Steve Guerdat peut toujours espérer décrocher un historique quatrième sacre en finale de la Coupe du monde à Fort Worth. Le Jurassien pointe au 2e rang avant l'ultime épreuve prévue dimanche.

Troisième de la première épreuve de cette finale jeudi, Steve Guerdat a signé vendredi sur Iashin Sitte son deuxième parcours sans-faute du week-end. Le cavalier jurassien a néanmoins fait tomber une perche dans le barrage, terminant 5e de la deuxième épreuve de cette finale.
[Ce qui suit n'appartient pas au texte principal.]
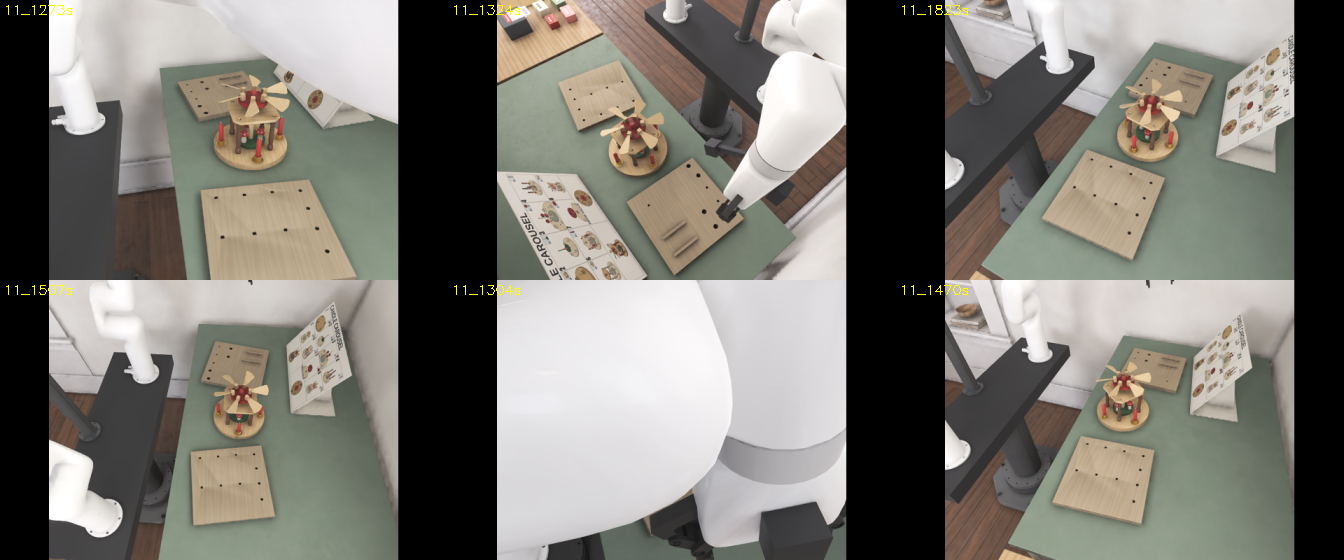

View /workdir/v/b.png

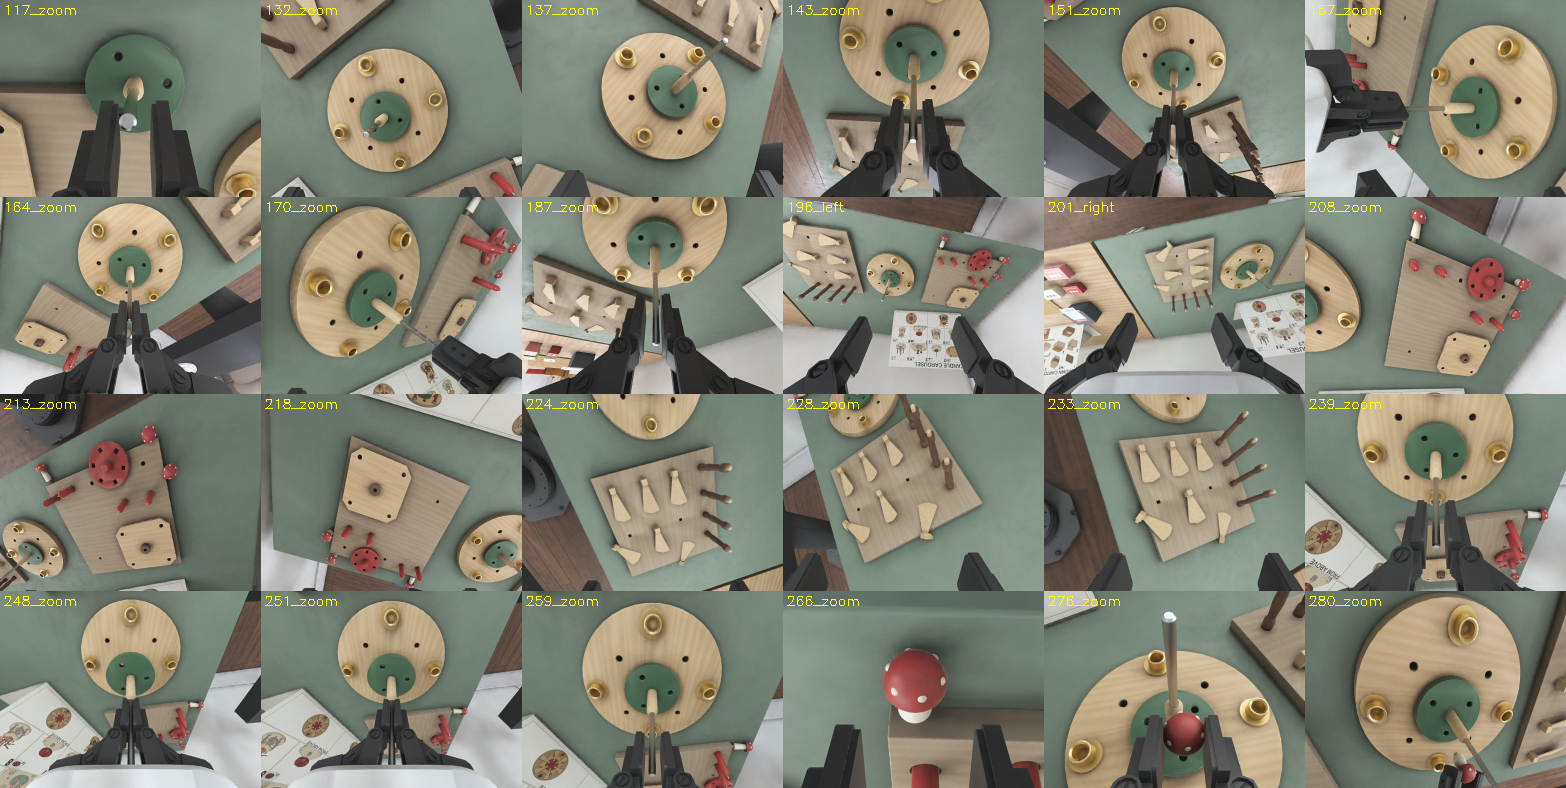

Le champion olympique 2012 et vice-champion olympique 2024 abordera la troisième partie de cette finale, qui se disputera sur deux manches, avec un retard de 4 points sur le leader américain Kent Farrington. Montant Toulayna, ce dernier a conservé la tête en remportant également la deuxième épreuve au menu.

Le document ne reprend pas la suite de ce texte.